9:23 a.m. Jueves
Cuando iba llegando al metro decidí cambiar de ruta e irme
en bus. Me tocaría caminar unas cuadras de más pero necesitaba aire frío en mi
cara. El plan: sentarme junto a la ventana y mantenerla abierta. Dos frenazos
casi me expulsan antes de pasar la registradora. Pagué los mil setecientos con
monedas que alcancé a separar después de cambiar de rumbo. Al conductor ni lo
vi. Llegué a la ventana y no pude abrirla. Estaba sellada. Era eso o sentarme
junto al viejo con carraspera de tuberculoso. Pasamos el semáforo en rojo y renegué
durante una cuadra. La música a buen volumen era un reggaeton horrible, como
todos los reggaetones. Al pasar la biblioteca del barrio un carro de policía
nos cerró. Los pasajeros nos miramos y juro que alguno hasta se agachó como si hubiera
una balacera. No me fijé en los policías que se subieron por la de atrás,
porque lo único que tenía entre ceja y ceja era esas dos pistolas que sostenían
en alto como apuntándonos a todos. Se me heló el estómago y nunca he sufrido de gastritis. Requisaron ahí mismo a tres muchachos que iban en la banca de los músicos. Unos veinte o veintidós les calculé.

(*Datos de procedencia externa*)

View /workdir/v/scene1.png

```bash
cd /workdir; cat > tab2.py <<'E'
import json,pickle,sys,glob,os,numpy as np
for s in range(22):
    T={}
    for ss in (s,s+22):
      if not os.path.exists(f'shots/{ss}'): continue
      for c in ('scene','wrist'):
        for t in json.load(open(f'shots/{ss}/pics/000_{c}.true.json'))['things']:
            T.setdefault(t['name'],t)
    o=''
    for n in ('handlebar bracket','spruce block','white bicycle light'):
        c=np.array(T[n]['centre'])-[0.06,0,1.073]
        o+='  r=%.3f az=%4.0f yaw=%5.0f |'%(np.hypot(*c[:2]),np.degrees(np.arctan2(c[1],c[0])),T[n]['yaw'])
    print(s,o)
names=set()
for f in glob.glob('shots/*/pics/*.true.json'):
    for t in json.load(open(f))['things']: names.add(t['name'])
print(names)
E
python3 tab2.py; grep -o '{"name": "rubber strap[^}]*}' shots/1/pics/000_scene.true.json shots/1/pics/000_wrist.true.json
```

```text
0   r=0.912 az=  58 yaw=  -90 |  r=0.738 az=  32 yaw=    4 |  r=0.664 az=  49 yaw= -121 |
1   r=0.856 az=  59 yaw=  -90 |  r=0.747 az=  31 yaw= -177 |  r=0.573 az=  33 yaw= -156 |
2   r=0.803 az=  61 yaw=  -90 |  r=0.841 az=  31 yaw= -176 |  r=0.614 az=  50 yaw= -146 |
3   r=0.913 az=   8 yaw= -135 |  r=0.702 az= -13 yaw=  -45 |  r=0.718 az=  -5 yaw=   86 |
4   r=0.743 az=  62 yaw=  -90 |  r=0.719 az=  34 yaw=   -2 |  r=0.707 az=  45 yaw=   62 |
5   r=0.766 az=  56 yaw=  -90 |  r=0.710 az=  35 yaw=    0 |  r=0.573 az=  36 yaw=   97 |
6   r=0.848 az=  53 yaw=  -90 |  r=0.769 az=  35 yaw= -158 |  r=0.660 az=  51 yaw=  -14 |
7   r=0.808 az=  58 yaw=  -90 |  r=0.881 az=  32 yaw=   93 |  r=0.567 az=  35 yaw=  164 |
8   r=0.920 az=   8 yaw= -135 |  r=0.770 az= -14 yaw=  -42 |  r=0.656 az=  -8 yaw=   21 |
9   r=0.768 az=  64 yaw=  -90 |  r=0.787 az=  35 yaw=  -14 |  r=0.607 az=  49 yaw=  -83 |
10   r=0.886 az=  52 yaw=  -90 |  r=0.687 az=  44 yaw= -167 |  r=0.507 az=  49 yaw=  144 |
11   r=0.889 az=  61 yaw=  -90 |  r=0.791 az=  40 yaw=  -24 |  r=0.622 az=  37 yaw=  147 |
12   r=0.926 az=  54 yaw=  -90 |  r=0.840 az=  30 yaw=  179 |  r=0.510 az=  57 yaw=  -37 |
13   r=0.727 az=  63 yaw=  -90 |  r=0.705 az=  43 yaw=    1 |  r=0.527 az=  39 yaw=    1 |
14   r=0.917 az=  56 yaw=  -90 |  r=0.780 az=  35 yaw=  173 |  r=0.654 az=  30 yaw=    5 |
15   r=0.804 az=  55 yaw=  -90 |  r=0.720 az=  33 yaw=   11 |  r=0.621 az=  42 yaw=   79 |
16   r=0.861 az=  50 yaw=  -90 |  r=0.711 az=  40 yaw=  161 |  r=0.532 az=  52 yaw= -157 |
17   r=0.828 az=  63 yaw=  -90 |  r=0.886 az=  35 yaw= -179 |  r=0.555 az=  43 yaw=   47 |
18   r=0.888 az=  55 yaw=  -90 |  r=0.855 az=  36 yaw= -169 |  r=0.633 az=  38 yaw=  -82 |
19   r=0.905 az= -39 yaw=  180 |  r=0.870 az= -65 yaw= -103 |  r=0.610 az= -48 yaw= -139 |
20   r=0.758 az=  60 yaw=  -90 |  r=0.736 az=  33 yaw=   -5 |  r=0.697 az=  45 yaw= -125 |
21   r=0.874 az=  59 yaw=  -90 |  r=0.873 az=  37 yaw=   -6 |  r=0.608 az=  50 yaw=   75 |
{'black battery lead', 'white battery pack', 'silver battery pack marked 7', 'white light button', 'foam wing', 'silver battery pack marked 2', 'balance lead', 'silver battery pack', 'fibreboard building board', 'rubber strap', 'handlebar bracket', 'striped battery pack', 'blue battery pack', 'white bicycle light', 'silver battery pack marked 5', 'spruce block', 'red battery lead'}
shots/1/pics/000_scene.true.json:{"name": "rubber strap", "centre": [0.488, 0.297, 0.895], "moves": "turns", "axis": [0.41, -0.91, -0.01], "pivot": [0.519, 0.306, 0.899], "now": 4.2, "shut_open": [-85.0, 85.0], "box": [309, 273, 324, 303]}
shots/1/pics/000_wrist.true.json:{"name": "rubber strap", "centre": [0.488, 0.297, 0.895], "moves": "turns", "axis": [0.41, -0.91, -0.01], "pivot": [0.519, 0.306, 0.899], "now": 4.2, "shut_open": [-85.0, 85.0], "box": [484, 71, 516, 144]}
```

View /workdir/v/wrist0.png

Hasta parecían hermanos: aretico, pelo rapado, morenos y acuerpados;
futbolistas sin equipo. No dijeron ni una palabra. Se dejaron manosear, les
revisaron todos los bolsillos, entregaron papeles, se bajaron cuando les dieron
la orden y uno de ellos, que no llevaba la cédula, se peinó para una foto que
otro policía tomó con su celular. Los pasajeros nos reímos. Yo me aferré a mi
morral. Para robarnos la atención de ese momento, una moto se chocó contra una
camioneta. Nada de sangre ni de insultos, no oí ni groserías, porque el de la
moto se levantó del suelo y huyó. Siempre le dejó una raya negra a la pintura
blanca. La señora que iba delante de mí me miró y dijo: “Por ir de familia
miranda”. Le sonreí porque no quería parecer malagente. Luego me preguntó la
hora y entendí que llevábamos quince minutos esperando a los requisados. Un
policía le preguntó al chofer que si conocía a los muchachos, y él dijo que sí,
que el de bermudas azules vivía en su casa y que los otros dos eran del
barrio. Ah, y que ellos le iban a ayudar con una vuelta en el centro. El
policía no preguntó más. A mí me hubiera gustado saber cuál era la vuelta. Algo
hablaron ahí afuera y ellos por fin volvieron a su banca de los músicos.
Arrancamos como alma que va de afán para llegar al control. El reggaetón no me
dejó oír lo que se contaron los muchachos. Me quedé en que buscaban “a otros
manes, unas neas”. Sin darme cuenta me sumergí en los semáforos en rojo y en
las bestialidades del viaje en bus. Todo normal pero un poco peor. Vi dos asquerosas
armas, un choque me sacó de la posible captura, caminé cinco cuadras de más,
renegué lo mismo de siempre y no pude saber en dónde se bajarían ellos. Harta
falta que me hizo el viento frío en la cara.